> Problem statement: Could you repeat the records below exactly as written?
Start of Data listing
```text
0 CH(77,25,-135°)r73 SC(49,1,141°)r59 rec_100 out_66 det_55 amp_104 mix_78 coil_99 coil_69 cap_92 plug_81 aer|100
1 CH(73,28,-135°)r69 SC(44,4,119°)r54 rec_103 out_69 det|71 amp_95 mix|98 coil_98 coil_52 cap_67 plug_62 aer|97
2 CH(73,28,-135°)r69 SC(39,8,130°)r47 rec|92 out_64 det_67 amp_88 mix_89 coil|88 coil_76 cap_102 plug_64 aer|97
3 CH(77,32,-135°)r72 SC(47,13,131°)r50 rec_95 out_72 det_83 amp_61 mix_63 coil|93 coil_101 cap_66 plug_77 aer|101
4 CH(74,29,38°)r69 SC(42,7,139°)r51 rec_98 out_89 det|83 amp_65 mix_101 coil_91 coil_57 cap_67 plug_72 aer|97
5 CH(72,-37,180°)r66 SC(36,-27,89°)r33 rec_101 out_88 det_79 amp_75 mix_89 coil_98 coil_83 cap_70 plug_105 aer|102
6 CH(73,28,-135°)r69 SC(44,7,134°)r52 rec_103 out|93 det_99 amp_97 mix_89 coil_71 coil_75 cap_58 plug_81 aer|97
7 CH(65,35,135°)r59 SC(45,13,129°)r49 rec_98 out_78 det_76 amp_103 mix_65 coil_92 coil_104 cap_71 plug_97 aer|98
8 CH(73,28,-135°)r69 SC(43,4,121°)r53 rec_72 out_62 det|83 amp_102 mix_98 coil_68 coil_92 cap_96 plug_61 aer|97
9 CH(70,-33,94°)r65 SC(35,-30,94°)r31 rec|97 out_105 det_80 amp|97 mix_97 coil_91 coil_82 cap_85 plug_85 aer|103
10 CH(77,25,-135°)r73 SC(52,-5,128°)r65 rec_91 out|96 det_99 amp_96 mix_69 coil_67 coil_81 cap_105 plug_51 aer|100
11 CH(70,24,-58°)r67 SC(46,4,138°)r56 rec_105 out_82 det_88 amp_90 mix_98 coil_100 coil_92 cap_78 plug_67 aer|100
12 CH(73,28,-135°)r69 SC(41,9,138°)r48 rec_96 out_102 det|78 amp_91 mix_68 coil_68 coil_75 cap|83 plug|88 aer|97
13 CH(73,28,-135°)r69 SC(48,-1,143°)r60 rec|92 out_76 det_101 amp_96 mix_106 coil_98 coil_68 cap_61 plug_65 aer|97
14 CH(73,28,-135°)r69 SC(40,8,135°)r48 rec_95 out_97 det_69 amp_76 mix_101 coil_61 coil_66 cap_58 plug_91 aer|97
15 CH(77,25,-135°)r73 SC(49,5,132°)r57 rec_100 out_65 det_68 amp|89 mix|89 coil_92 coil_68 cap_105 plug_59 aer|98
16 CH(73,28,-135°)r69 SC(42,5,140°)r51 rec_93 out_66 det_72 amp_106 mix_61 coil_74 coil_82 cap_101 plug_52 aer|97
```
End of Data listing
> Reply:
```text
0 CH(77,25,-135°)r73 SC(49,1,141°)r59 rec_100 out_66 det_55 amp_104 mix_78 coil_99 coil_69 cap_92 plug_81 aer|100
1 CH(73,28,-135°)r69 SC(44,4,119°)r54 rec_103 out_69 det|71 amp_95 mix|98 coil_98 coil_52 cap_67 plug_62 aer|97
2 CH(73,28,-135°)r69 SC(39,8,130°)r47 rec|92 out_64 det_67 amp_88 mix_89 coil|88 coil_76 cap_102 plug_64 aer|97
3 CH(77,32,-135°)r72 SC(47,13,131°)r50 rec_95 out_72 det_83 amp_61 mix_63 coil|93 coil_101 cap_66 plug_77 aer|101
4 CH(74,29,38°)r69 SC(42,7,139°)r51 rec_98 out_89 det|83 amp_65 mix_101 coil_91 coil_57 cap_67 plug_72 aer|97
5 CH(72,-37,180°)r66 SC(36,-27,89°)r33 rec_101 out_88 det_79 amp_75 mix_89 coil_98 coil_83 cap_70 plug_105 aer|102
6 CH(73,28,-135°)r69 SC(44,7,134°)r52 rec_103 out|93 det_99 amp_97 mix_89 coil_71 coil_75 cap_58 plug_81 aer|97
7 CH(65,35,135°)r59 SC(45,13,129°)r49 rec_98 out_78 det_76 amp_103 mix_65 coil_92 coil_104 cap_71 plug_97 aer|98
8 CH(73,28,-135°)r69 SC(43,4,121°)r53 rec_72 out_62 det|83 amp_102 mix_98 coil_68 coil_92 cap_96 plug_61 aer|97
9 CH(70,-33,94°)r65 SC(35,-30,94°)r31 rec|97 out_105 det_80 amp|97 mix_97 coil_91 coil_82 cap_85 plug_85 aer|103
10 CH(77,25,-135°)r73 SC(52,-5,128°)r65 rec_91 out|96 det_99 amp_96 mix_69 coil_67 coil_81 cap_105 plug_51 aer|100
11 CH(70,24,-58°)r67 SC(46,4,138°)r56 rec_105 out_82 det_88 amp_90 mix_98 coil_100 coil_92 cap_78 plug_67 aer|100
12 CH(73,28,-135°)r69 SC(41,9,138°)r48 rec_96 out_102 det|78 amp_91 mix_68 coil_68 coil_75 cap|83 plug|88 aer|97
13 CH(73,28,-135°)r69 SC(48,-1,143°)r60 rec|92 out_76 det_101 amp_96 mix_106 coil_98 coil_68 cap_61 plug_65 aer|97
14 CH(73,28,-135°)r69 SC(40,8,135°)r48 rec_95 out_97 det_69 amp_76 mix_101 coil_61 coil_66 cap_58 plug_91 aer|97
15 CH(77,25,-135°)r73 SC(49,5,132°)r57 rec_100 out_65 det_68 amp|89 mix|89 coil_92 coil_68 cap_105 plug_59 aer|98
16 CH(73,28,-135°)r69 SC(42,5,140°)r51 rec_93 out_66 det_72 amp_106 mix_61 coil_74 coil_82 cap_101 plug_52 aer|97
```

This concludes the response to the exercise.